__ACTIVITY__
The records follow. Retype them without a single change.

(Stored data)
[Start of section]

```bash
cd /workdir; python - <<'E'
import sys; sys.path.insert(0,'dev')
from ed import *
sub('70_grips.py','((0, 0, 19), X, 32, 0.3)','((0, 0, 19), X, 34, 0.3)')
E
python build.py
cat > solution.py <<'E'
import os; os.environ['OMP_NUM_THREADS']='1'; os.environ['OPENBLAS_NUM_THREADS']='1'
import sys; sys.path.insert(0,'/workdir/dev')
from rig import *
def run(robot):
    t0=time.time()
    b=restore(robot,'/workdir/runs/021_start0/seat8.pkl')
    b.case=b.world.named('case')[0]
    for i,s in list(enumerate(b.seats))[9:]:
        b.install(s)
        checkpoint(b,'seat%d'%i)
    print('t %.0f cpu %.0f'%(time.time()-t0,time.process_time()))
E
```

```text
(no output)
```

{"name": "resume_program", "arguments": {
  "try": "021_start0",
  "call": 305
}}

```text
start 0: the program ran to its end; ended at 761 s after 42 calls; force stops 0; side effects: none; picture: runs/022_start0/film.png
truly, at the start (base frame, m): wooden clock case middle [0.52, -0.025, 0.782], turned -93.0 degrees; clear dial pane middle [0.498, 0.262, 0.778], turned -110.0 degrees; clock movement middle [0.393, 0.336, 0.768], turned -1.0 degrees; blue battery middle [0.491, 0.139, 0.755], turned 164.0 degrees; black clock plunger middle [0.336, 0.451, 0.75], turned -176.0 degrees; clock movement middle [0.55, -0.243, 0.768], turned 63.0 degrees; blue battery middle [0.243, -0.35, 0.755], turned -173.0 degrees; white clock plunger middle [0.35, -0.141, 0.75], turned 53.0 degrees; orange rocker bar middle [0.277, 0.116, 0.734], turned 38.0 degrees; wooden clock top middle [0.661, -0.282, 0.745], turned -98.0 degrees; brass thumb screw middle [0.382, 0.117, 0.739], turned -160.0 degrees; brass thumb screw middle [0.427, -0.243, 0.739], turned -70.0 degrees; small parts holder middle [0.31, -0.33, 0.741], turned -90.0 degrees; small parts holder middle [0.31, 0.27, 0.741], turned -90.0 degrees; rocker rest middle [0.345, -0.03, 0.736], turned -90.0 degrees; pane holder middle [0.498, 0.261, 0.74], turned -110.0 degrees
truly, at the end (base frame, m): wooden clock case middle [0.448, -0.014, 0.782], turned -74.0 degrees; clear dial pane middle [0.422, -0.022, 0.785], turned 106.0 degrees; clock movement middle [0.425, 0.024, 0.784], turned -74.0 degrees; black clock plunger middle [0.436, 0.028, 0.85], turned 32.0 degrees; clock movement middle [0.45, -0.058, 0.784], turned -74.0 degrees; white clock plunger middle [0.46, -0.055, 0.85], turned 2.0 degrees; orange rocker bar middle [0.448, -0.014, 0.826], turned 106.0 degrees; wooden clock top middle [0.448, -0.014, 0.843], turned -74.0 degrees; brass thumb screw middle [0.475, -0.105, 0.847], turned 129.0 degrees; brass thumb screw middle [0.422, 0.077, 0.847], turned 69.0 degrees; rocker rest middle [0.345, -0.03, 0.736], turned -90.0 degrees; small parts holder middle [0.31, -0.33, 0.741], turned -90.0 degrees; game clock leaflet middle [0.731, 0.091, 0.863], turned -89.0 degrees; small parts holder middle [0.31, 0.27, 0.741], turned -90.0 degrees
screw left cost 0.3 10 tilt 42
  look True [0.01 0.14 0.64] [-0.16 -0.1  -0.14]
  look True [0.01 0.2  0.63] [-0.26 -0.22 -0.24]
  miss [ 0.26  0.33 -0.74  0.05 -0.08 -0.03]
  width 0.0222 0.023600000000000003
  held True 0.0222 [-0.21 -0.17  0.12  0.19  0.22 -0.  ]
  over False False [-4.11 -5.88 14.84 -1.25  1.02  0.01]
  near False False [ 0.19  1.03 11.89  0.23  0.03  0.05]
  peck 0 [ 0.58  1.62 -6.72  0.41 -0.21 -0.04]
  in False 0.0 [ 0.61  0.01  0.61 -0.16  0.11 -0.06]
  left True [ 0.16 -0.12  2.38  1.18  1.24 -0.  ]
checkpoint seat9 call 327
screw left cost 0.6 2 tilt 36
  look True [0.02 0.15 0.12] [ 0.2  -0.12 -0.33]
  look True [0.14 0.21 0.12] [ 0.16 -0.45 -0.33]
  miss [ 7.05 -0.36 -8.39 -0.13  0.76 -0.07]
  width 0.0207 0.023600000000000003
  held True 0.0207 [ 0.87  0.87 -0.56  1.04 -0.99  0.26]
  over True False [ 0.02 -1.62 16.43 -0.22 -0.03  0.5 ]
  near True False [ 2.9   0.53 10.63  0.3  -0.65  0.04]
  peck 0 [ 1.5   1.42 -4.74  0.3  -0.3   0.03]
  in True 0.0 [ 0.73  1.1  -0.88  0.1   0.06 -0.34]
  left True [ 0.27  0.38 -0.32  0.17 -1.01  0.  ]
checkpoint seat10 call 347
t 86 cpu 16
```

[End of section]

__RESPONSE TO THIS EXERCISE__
```bash
cd /workdir; python - <<'E'
import sys; sys.path.insert(0,'dev')
from ed import *
sub('70_grips.py','((0, 0, 19), X, 32, 0.3)','((0, 0, 19), X, 34, 0.3)')
E
python build.py
cat > solution.py <<'E'
import os; os.environ['OMP_NUM_THREADS']='1'; os.environ['OPENBLAS_NUM_THREADS']='1'
import sys; sys.path.insert(0,'/workdir/dev')
from rig import *
def run(robot):
    t0=time.time()
    b=restore(robot,'/workdir/runs/021_start0/seat8.pkl')
    b.case=b.world.named('case')[0]
    for i,s in list(enumerate(b.seats))[9:]:
        b.install(s)
        checkpoint(b,'seat%d'%i)
    print('t %.0f cpu %.0f'%(time.time()-t0,time.process_time()))
E
```

```text
(no output)
```

{"name": "resume_program", "arguments": {
  "try": "021_start0",
  "call": 305
}}

```text
start 0: the program ran to its end; ended at 761 s after 42 calls; force stops 0; side effects: none; picture: runs/022_start0/film.png
truly, at the start (base frame, m): wooden clock case middle [0.52, -0.025, 0.782], turned -93.0 degrees; clear dial pane middle [0.498, 0.262, 0.778], turned -110.0 degrees; clock movement middle [0.393, 0.336, 0.768], turned -1.0 degrees; blue battery middle [0.491, 0.139, 0.755], turned 164.0 degrees; black clock plunger middle [0.336, 0.451, 0.75], turned -176.0 degrees; clock movement middle [0.55, -0.243, 0.768], turned 63.0 degrees; blue battery middle [0.243, -0.35, 0.755], turned -173.0 degrees; white clock plunger middle [0.35, -0.141, 0.75], turned 53.0 degrees; orange rocker bar middle [0.277, 0.116, 0.734], turned 38.0 degrees; wooden clock top middle [0.661, -0.282, 0.745], turned -98.0 degrees; brass thumb screw middle [0.382, 0.117, 0.739], turned -160.0 degrees; brass thumb screw middle [0.427, -0.243, 0.739], turned -70.0 degrees; small parts holder middle [0.31, -0.33, 0.741], turned -90.0 degrees; small parts holder middle [0.31, 0.27, 0.741], turned -90.0 degrees; rocker rest middle [0.345, -0.03, 0.736], turned -90.0 degrees; pane holder middle [0.498, 0.261, 0.74], turned -110.0 degrees
truly, at the end (base frame, m): wooden clock case middle [0.448, -0.014, 0.782], turned -74.0 degrees; clear dial pane middle [0.422, -0.022, 0.785], turned 106.0 degrees; clock movement middle [0.425, 0.024, 0.784], turned -74.0 degrees; black clock plunger middle [0.436, 0.028, 0.85], turned 32.0 degrees; clock movement middle [0.45, -0.058, 0.784], turned -74.0 degrees; white clock plunger middle [0.46, -0.055, 0.85], turned 2.0 degrees; orange rocker bar middle [0.448, -0.014, 0.826], turned 106.0 degrees; wooden clock top middle [0.448, -0.014, 0.843], turned -74.0 degrees; brass thumb screw middle [0.475, -0.105, 0.847], turned 129.0 degrees; brass thumb screw middle [0.422, 0.077, 0.847], turned 69.0 degrees; rocker rest middle [0.345, -0.03, 0.736], turned -90.0 degrees; small parts holder middle [0.31, -0.33, 0.741], turned -90.0 degrees; game clock leaflet middle [0.731, 0.091, 0.863], turned -89.0 degrees; small parts holder middle [0.31, 0.27, 0.741], turned -90.0 degrees
screw left cost 0.3 10 tilt 42
  look True [0.01 0.14 0.64] [-0.16 -0.1  -0.14]
  look True [0.01 0.2  0.63] [-0.26 -0.22 -0.24]
  miss [ 0.26  0.33 -0.74  0.05 -0.08 -0.03]
  width 0.0222 0.023600000000000003
  held True 0.0222 [-0.21 -0.17  0.12  0.19  0.22 -0.  ]
  over False False [-4.11 -5.88 14.84 -1.25  1.02  0.01]
  near False False [ 0.19  1.03 11.89  0.23  0.03  0.05]
  peck 0 [ 0.58  1.62 -6.72  0.41 -0.21 -0.04]
  in False 0.0 [ 0.61  0.01  0.61 -0.16  0.11 -0.06]
  left True [ 0.16 -0.12  2.38  1.18  1.24 -0.  ]
checkpoint seat9 call 327
screw left cost 0.6 2 tilt 36
  look True [0.02 0.15 0.12] [ 0.2  -0.12 -0.33]
  look True [0.14 0.21 0.12] [ 0.16 -0.45 -0.33]
  miss [ 7.05 -0.36 -8.39 -0.13  0.76 -0.07]
  width 0.0207 0.023600000000000003
  held True 0.0207 [ 0.87  0.87 -0.56  1.04 -0.99  0.26]
  over True False [ 0.02 -1.62 16.43 -0.22 -0.03  0.5 ]
  near True False [ 2.9   0.53 10.63  0.3  -0.65  0.04]
  peck 0 [ 1.5   1.42 -4.74  0.3  -0.3   0.03]
  in True 0.0 [ 0.73  1.1  -0.88  0.1   0.06 -0.34]
  left True [ 0.27  0.38 -0.32  0.17 -1.01  0.  ]
checkpoint seat10 call 347
t 86 cpu 16
```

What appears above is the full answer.